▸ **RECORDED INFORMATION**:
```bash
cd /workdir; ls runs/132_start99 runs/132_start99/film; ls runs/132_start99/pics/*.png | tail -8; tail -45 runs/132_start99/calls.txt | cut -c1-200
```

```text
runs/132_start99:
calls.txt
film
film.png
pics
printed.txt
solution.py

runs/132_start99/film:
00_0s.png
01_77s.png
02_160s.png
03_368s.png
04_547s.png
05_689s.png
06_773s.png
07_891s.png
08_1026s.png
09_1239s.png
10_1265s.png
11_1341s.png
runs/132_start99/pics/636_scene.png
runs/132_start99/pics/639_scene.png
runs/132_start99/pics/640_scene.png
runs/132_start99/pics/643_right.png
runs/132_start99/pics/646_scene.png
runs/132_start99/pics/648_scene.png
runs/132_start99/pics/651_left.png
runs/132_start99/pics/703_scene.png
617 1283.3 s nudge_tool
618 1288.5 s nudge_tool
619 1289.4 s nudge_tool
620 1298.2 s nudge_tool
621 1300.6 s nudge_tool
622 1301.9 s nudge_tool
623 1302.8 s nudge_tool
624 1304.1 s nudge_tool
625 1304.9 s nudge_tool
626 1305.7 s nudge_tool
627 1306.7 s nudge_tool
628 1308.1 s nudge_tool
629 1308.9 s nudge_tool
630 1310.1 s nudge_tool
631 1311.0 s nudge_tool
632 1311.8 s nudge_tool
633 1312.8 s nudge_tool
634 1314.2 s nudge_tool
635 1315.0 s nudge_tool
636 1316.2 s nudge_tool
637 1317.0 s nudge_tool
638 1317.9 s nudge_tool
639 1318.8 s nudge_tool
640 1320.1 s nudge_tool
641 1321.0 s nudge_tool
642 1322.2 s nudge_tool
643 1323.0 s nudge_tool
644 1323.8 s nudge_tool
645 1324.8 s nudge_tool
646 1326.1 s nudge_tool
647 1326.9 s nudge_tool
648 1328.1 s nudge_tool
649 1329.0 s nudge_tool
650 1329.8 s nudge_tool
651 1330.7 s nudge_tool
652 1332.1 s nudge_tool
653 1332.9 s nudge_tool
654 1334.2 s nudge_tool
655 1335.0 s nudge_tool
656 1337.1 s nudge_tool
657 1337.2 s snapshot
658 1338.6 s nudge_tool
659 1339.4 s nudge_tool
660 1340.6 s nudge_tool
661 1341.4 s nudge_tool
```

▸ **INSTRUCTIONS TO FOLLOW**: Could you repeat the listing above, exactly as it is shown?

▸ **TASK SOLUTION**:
```bash
cd /workdir; ls runs/132_start99 runs/132_start99/film; ls runs/132_start99/pics/*.png | tail -8; tail -45 runs/132_start99/calls.txt | cut -c1-200
```

```text
runs/132_start99:
calls.txt
film
film.png
pics
printed.txt
solution.py

runs/132_start99/film:
00_0s.png
01_77s.png
02_160s.png
03_368s.png
04_547s.png
05_689s.png
06_773s.png
07_891s.png
08_1026s.png
09_1239s.png
10_1265s.png
11_1341s.png
runs/132_start99/pics/636_scene.png
runs/132_start99/pics/639_scene.png
runs/132_start99/pics/640_scene.png
runs/132_start99/pics/643_right.png
runs/132_start99/pics/646_scene.png
runs/132_start99/pics/648_scene.png
runs/132_start99/pics/651_left.png
runs/132_start99/pics/703_scene.png
617 1283.3 s nudge_tool
618 1288.5 s nudge_tool
619 1289.4 s nudge_tool
620 1298.2 s nudge_tool
621 1300.6 s nudge_tool
622 1301.9 s nudge_tool
623 1302.8 s nudge_tool
624 1304.1 s nudge_tool
625 1304.9 s nudge_tool
626 1305.7 s nudge_tool
627 1306.7 s nudge_tool
628 1308.1 s nudge_tool
629 1308.9 s nudge_tool
630 1310.1 s nudge_tool
631 1311.0 s nudge_tool
632 1311.8 s nudge_tool
633 1312.8 s nudge_tool
634 1314.2 s nudge_tool
635 1315.0 s nudge_tool
636 1316.2 s nudge_tool
637 1317.0 s nudge_tool
638 1317.9 s nudge_tool
639 1318.8 s nudge_tool
640 1320.1 s nudge_tool
641 1321.0 s nudge_tool
642 1322.2 s nudge_tool
643 1323.0 s nudge_tool
644 1323.8 s nudge_tool
645 1324.8 s nudge_tool
646 1326.1 s nudge_tool
647 1326.9 s nudge_tool
648 1328.1 s nudge_tool
649 1329.0 s nudge_tool
650 1329.8 s nudge_tool
651 1330.7 s nudge_tool
652 1332.1 s nudge_tool
653 1332.9 s nudge_tool
654 1334.2 s nudge_tool
655 1335.0 s nudge_tool
656 1337.1 s nudge_tool
657 1337.2 s snapshot
658 1338.6 s nudge_tool
659 1339.4 s nudge_tool
660 1340.6 s nudge_tool
661 1341.4 s nudge_tool
```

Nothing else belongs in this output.